Je l'observe, étonnée, cette eau inconnue ramassée dans la paume de ma
main. Elle ne ressemble à aucune de celles que j'avais pu contempler jusqu'ici.
Car chez moi, d'où je viens, on lutte pour l'avoir : la dompter tout d'abord
lorsqu'elle se rue sur les villages familiaux du haut des massifs enneigés; la
diriger ensuite sur les terres assoiffées où les hommes triment chaque jour
pour creuser les sillons et canaux, les terrasses agricoles qui nourrissent nos
familles; la porter des deux bras pour aller abreuver le bétail et les hommes.
Et lorsqu'elle arrive aux abords des grandes villes, salie, rejetée, récupérée,
raréfiée, l'éclat des neiges qui l'ont fait naître s'est à ce point terni qu'il
ne reste plus au fond des ruaux et citernes qu'un mélange de liquides vaseux
que je n'ose même plus avaler.
Mais ici la vague va et vient, caresse mes pieds, l'eau rafraîchit mes
mains puis mon visage; et ce goût dans ma bouche, surprenant, persistant, ce
sel déposé sur ma langue qui diffère des épices végétales auxquelles je suis
habituée, ces éclats de lumière projetés vers le ciel dans les gerbes soulevées
par mes pieds... tout cela me procure de nouvelles sensations, de nouveaux
paysages à découvrir encore; ceux d'aujourd'hui sur cette plage bretonne, ceux
de demain au-delà de cette ligne d'horizon que je n'avais jusqu'à présent
jamais pu entrevoir.
J'enverrai à mes proches restés à l'autre bout du monde au pied des
montagnes les images nouvelles de cette riche étendue.

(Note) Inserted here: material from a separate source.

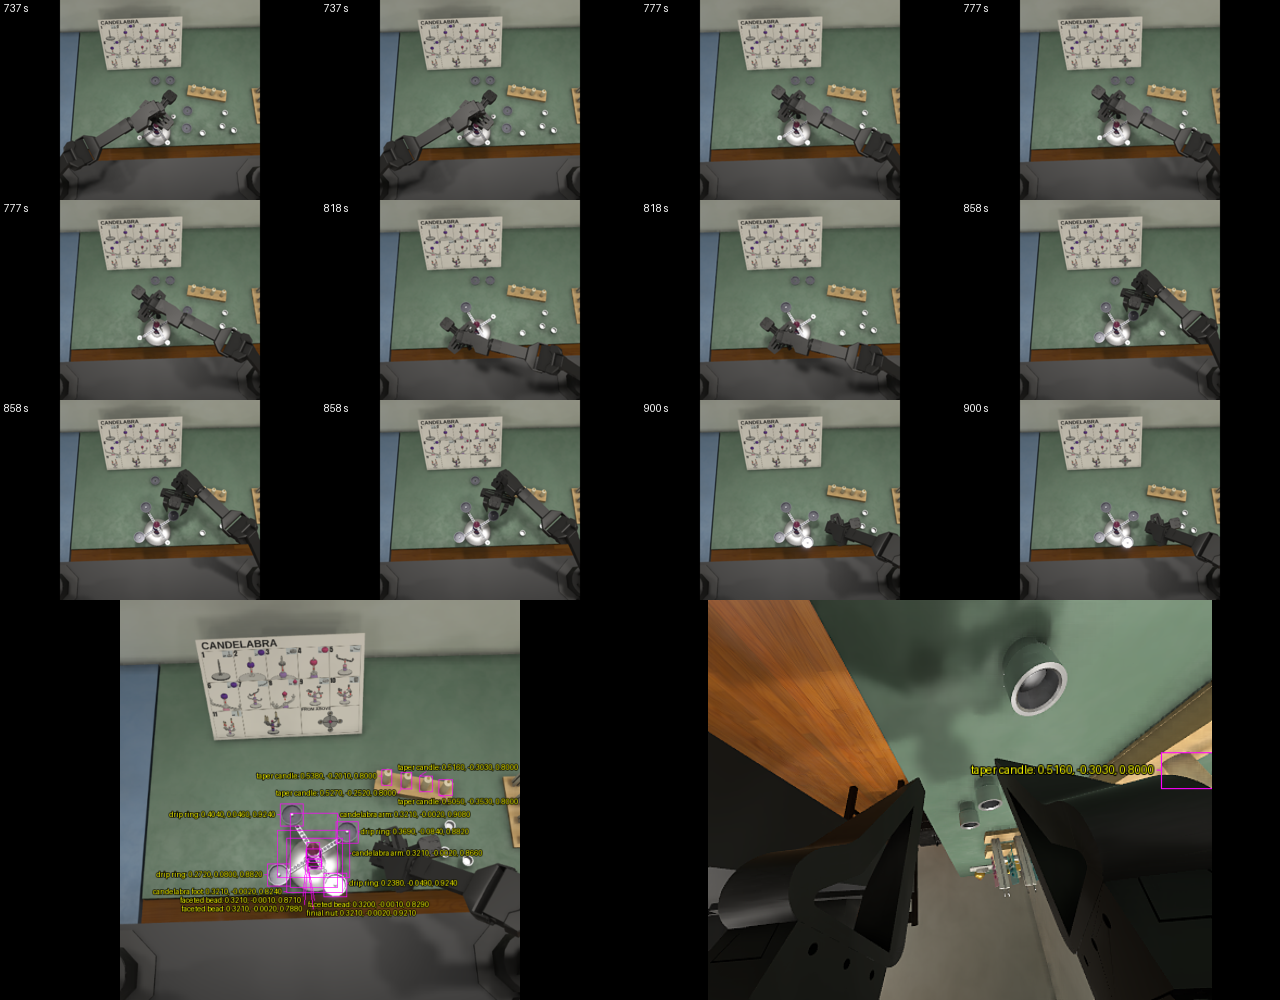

Bien sûr, ils ne sauront rien des sensations qui me submergent, des
ondulations de mon âme qui suivent celles des vagues, des envies de mouvements
qui me prennent désormais...
Rester ou partir? Voyager plus loin encore? Aller et venir comme le
font les marées? Que veux-tu, où vas-tu?
J'ai vingt ans et je suis loin, si loin… mais chez moi c'est là-bas,
c'est ici, c'est partout;
…et cette eau qui scintille au creux de ma main!